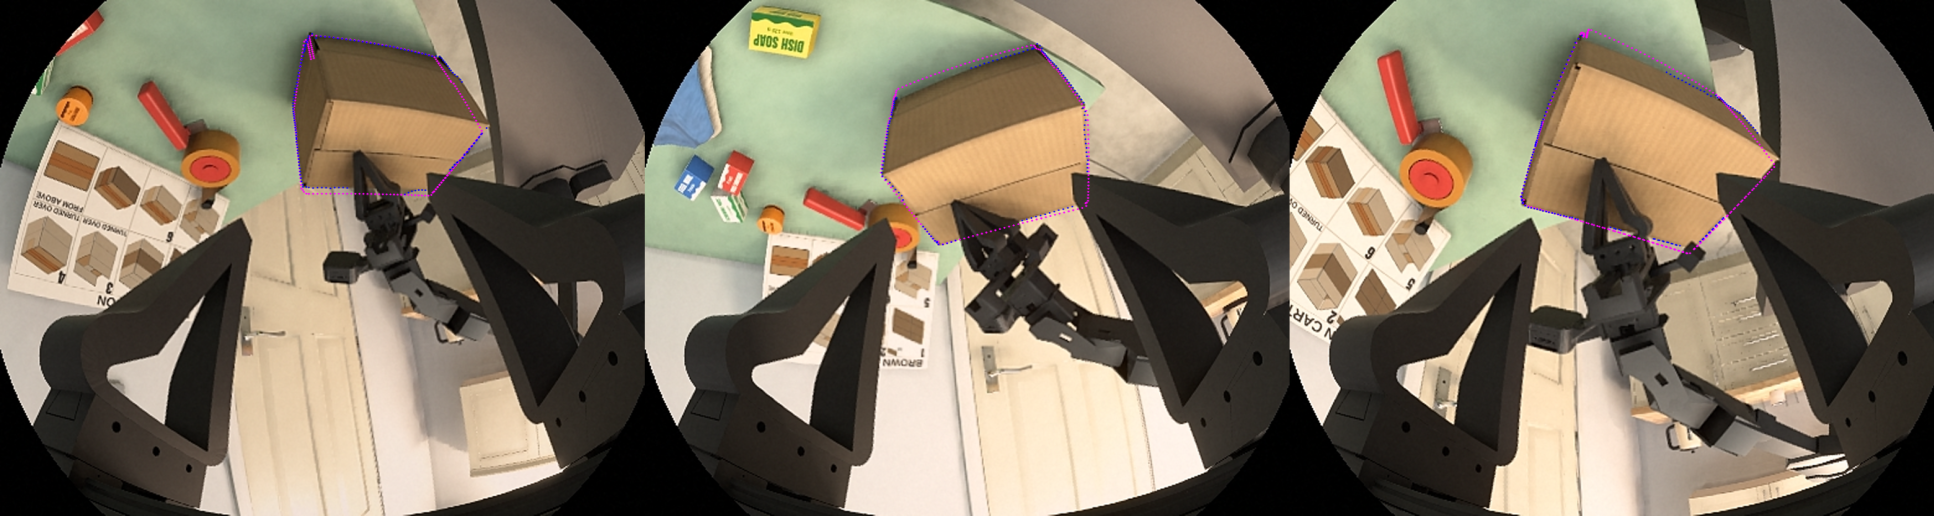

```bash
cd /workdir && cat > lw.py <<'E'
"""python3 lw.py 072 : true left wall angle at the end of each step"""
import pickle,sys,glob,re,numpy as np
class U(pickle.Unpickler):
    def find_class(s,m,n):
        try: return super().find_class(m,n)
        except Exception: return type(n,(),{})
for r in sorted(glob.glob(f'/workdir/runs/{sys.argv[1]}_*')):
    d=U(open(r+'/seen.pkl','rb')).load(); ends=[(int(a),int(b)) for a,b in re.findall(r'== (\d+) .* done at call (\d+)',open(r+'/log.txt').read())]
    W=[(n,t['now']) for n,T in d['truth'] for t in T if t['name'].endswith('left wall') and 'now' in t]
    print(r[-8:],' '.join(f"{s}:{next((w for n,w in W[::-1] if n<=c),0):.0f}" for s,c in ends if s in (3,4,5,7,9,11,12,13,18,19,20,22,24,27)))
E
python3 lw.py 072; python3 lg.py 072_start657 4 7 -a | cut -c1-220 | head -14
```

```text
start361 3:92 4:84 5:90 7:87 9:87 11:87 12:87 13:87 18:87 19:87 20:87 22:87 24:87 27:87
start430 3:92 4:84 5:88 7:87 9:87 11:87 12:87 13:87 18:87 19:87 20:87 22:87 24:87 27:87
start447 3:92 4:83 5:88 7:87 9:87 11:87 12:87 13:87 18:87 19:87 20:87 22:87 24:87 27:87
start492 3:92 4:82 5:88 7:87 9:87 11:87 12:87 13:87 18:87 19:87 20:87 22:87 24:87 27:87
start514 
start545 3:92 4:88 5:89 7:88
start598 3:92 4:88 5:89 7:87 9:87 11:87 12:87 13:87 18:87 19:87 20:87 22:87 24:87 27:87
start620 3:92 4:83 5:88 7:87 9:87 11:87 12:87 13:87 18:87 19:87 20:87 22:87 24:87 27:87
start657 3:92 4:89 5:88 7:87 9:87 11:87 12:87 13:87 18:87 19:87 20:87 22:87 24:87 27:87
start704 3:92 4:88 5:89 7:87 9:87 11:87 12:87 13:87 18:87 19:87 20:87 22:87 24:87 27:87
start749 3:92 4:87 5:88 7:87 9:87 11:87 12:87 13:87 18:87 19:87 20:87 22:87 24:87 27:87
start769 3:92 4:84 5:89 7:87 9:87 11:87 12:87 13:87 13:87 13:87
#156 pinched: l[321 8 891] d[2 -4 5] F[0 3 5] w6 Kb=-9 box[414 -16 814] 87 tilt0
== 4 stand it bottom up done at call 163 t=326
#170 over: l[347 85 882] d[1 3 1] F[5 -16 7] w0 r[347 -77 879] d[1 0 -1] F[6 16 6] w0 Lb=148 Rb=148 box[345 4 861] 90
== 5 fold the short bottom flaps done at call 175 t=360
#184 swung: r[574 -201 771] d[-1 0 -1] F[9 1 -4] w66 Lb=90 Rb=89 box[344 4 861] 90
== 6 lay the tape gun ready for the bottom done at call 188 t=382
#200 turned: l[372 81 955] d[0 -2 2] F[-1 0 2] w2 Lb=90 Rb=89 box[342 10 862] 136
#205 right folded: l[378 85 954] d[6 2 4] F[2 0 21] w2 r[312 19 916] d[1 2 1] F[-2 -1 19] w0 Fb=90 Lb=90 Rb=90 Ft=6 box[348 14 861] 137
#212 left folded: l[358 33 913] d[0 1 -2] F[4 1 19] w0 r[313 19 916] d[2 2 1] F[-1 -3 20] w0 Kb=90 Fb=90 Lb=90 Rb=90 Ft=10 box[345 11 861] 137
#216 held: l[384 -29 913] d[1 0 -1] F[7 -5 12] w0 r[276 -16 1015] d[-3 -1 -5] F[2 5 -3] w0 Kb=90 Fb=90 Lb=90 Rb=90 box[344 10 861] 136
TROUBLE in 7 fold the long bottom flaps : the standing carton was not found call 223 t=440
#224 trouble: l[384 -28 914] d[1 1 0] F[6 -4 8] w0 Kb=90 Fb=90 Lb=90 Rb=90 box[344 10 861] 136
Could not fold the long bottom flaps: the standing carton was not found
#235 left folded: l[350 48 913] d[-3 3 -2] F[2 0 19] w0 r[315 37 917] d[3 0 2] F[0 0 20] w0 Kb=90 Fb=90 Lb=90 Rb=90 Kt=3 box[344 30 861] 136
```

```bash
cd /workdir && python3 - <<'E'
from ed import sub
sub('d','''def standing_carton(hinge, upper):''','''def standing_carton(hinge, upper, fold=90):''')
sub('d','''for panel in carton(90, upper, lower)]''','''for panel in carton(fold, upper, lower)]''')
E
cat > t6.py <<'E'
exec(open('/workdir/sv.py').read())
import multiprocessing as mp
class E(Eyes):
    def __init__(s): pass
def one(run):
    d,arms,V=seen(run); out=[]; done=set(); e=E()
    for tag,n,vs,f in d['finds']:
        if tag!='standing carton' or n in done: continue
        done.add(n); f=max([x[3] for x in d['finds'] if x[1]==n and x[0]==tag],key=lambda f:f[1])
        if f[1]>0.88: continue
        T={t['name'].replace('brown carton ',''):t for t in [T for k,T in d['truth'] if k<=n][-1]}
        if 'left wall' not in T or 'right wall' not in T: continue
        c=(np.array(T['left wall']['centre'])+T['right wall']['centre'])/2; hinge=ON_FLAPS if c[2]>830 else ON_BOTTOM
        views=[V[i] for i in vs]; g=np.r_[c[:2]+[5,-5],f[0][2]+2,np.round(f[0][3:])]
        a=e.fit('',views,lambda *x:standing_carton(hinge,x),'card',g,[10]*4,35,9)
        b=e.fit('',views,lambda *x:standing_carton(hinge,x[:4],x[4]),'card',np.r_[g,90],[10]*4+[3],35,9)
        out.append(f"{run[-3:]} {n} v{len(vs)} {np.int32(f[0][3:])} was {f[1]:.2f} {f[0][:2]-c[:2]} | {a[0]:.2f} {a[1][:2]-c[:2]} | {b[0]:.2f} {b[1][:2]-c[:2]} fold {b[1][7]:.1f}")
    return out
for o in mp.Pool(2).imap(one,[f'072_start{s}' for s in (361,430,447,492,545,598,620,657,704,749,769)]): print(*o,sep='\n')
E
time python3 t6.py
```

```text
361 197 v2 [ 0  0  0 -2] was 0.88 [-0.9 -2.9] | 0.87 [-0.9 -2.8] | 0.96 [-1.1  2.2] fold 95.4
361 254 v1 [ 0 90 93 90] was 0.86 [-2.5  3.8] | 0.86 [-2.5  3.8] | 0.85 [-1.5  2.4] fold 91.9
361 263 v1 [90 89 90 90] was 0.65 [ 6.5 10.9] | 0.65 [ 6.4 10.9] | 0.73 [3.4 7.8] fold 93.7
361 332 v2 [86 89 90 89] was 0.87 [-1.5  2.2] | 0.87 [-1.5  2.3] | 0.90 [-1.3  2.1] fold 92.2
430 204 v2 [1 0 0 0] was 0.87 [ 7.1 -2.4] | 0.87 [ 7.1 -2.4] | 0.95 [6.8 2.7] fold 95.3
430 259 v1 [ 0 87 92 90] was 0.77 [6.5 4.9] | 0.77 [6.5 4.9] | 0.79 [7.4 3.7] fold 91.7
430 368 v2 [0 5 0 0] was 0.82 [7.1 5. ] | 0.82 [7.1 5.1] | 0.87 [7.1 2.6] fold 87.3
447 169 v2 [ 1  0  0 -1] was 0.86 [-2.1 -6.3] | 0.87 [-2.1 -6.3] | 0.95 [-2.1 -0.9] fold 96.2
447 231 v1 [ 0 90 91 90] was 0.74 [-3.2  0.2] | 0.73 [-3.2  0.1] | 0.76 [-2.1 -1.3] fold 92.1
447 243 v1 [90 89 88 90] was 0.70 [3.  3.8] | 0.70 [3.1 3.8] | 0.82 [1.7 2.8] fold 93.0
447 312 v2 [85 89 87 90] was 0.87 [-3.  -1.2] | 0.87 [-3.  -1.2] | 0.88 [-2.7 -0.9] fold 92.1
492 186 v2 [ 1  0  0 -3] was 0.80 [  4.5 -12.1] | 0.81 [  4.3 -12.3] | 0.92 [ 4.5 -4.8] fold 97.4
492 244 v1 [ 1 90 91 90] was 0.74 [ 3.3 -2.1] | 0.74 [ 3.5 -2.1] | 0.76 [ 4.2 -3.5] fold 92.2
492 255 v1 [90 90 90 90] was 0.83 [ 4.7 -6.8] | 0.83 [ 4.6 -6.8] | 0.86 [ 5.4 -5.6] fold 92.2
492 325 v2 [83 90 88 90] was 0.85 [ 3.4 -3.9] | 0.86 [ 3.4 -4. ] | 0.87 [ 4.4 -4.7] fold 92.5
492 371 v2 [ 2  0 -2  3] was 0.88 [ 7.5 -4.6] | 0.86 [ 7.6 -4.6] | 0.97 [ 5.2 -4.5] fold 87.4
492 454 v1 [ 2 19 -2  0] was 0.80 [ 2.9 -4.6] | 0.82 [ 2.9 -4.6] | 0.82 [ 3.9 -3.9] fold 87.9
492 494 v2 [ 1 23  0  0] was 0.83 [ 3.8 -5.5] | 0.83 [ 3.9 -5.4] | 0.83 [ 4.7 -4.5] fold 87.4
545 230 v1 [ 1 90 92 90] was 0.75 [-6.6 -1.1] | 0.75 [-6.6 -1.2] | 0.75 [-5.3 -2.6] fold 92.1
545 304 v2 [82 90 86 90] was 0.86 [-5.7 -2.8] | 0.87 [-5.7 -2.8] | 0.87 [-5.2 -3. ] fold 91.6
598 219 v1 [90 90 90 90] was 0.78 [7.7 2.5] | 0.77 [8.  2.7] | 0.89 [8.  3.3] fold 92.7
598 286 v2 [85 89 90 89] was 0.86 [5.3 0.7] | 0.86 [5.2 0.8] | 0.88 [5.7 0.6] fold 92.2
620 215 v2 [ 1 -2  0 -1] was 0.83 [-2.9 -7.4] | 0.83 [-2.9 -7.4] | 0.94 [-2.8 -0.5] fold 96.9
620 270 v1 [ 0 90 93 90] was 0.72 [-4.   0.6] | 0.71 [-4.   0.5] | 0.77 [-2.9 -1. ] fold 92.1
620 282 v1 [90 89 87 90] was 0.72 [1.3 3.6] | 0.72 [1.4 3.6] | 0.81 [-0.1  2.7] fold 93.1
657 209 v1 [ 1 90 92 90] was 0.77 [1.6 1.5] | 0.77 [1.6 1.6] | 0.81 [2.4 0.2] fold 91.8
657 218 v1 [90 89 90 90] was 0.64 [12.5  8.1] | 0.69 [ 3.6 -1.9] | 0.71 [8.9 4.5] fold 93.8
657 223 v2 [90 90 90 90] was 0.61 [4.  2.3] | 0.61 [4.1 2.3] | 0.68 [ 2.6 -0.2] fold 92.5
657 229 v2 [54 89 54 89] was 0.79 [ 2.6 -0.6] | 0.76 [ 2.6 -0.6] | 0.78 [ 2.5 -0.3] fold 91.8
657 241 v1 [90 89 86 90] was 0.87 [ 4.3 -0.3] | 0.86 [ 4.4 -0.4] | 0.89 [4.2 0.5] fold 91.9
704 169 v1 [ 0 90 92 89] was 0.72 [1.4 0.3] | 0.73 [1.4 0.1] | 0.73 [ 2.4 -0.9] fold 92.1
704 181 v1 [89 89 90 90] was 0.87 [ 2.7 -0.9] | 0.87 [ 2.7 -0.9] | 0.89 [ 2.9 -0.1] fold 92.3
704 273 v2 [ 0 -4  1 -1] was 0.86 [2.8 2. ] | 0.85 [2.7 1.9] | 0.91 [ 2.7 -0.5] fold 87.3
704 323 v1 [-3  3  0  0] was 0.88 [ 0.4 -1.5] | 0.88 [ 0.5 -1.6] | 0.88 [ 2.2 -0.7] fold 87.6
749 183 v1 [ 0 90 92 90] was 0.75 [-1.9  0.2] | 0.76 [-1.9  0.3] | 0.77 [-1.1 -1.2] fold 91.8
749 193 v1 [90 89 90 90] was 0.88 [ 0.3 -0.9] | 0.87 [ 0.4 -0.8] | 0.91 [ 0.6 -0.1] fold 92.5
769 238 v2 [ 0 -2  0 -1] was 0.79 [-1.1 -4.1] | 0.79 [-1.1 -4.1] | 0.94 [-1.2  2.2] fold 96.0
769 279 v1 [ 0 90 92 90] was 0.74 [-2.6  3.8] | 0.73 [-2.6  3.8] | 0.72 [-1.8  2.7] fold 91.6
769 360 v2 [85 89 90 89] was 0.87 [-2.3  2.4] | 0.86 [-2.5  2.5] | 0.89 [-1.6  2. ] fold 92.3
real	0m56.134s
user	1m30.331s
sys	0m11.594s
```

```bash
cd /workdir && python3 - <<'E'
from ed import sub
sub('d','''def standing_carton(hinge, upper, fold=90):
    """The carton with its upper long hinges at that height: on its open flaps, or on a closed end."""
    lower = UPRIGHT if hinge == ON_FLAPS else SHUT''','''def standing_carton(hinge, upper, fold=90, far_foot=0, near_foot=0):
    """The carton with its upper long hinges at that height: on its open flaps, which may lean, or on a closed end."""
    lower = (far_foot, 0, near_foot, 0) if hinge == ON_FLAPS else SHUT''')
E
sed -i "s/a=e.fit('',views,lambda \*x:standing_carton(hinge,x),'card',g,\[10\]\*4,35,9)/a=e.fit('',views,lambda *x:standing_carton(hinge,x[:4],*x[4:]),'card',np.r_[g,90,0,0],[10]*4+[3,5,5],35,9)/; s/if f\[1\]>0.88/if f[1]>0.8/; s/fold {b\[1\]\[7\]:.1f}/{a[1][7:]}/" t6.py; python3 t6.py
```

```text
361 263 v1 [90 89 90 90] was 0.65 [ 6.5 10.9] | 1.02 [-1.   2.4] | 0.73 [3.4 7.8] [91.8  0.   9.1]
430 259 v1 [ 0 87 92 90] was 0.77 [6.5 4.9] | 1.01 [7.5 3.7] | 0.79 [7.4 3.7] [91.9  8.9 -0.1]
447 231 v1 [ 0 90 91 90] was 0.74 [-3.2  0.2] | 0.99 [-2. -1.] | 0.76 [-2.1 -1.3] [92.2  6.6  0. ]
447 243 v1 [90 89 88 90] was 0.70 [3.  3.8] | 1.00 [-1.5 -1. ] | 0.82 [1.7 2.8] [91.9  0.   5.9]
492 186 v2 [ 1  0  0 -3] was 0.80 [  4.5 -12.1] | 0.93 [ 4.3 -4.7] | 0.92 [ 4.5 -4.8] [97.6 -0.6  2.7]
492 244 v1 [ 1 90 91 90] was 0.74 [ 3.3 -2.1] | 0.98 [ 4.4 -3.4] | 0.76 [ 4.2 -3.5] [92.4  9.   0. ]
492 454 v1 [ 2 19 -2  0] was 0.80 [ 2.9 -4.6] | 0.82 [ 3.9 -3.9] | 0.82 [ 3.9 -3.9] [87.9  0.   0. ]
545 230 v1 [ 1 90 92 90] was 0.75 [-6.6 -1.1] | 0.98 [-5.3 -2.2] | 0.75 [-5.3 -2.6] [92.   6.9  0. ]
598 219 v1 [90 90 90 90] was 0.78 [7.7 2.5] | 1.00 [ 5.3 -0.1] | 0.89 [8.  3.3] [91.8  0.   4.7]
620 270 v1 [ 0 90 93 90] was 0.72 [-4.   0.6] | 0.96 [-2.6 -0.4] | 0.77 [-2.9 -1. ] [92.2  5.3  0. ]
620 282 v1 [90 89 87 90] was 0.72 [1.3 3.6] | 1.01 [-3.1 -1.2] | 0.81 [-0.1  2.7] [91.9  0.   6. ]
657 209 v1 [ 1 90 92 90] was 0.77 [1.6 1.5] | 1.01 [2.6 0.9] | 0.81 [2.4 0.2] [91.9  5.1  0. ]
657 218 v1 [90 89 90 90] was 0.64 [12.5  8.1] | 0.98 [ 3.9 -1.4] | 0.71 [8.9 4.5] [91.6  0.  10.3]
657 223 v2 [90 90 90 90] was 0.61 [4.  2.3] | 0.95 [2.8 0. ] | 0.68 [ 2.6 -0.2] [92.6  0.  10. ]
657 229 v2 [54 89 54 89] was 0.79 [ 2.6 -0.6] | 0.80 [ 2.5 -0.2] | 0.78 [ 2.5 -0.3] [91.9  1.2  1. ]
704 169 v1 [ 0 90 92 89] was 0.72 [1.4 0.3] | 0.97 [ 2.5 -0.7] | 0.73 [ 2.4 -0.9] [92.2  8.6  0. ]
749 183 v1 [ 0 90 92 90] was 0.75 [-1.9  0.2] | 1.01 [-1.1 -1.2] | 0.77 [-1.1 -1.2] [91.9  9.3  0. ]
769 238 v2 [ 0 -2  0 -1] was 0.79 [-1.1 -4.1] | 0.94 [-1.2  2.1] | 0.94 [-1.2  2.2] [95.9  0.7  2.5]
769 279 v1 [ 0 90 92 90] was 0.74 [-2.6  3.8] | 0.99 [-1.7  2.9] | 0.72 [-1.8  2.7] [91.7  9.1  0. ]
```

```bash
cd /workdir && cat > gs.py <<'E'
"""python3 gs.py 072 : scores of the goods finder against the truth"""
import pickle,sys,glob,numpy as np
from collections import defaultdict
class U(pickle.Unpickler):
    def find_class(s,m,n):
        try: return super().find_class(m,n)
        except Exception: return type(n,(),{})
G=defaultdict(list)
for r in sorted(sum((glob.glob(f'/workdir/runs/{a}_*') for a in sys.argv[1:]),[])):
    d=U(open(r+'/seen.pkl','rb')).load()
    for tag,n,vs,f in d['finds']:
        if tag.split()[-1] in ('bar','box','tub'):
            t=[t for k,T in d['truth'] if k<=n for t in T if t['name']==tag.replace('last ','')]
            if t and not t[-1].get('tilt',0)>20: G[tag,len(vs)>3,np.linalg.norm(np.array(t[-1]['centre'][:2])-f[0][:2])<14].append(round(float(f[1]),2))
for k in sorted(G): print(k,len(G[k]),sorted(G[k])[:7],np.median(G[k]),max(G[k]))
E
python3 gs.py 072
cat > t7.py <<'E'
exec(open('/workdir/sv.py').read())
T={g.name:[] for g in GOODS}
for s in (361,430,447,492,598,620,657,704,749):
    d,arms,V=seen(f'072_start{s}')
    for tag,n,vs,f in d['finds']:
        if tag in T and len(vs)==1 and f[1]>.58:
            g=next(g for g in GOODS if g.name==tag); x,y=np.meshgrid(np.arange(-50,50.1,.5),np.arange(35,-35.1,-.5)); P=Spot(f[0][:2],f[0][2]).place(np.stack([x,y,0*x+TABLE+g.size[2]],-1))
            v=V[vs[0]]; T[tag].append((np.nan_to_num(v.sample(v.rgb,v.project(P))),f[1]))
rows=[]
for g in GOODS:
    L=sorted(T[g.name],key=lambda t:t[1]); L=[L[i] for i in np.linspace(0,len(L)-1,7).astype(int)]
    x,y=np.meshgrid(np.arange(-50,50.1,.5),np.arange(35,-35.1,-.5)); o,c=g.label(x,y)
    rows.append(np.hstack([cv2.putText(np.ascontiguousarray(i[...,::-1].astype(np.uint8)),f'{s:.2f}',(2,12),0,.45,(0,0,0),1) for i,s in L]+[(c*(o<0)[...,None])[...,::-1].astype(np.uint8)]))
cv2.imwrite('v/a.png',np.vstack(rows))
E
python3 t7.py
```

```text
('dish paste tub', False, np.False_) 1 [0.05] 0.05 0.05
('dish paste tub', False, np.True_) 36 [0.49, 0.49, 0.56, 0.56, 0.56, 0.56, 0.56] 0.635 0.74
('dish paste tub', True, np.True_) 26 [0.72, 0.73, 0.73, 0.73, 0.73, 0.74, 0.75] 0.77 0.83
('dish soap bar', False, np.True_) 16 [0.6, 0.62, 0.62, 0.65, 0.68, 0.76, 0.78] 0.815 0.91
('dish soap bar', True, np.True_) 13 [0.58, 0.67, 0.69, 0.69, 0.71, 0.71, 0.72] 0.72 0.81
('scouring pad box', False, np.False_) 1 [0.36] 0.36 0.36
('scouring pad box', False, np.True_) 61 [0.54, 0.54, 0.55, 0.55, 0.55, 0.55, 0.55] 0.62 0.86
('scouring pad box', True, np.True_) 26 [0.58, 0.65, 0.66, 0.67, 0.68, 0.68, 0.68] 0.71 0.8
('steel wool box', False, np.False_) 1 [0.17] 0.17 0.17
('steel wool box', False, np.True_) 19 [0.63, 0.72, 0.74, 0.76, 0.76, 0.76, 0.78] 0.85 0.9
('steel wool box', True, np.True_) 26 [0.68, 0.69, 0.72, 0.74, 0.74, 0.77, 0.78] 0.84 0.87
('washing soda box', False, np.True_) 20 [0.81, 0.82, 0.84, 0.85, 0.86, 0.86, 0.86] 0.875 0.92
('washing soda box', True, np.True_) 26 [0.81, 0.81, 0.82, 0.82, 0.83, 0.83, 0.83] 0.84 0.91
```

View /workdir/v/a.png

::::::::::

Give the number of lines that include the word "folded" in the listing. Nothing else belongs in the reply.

3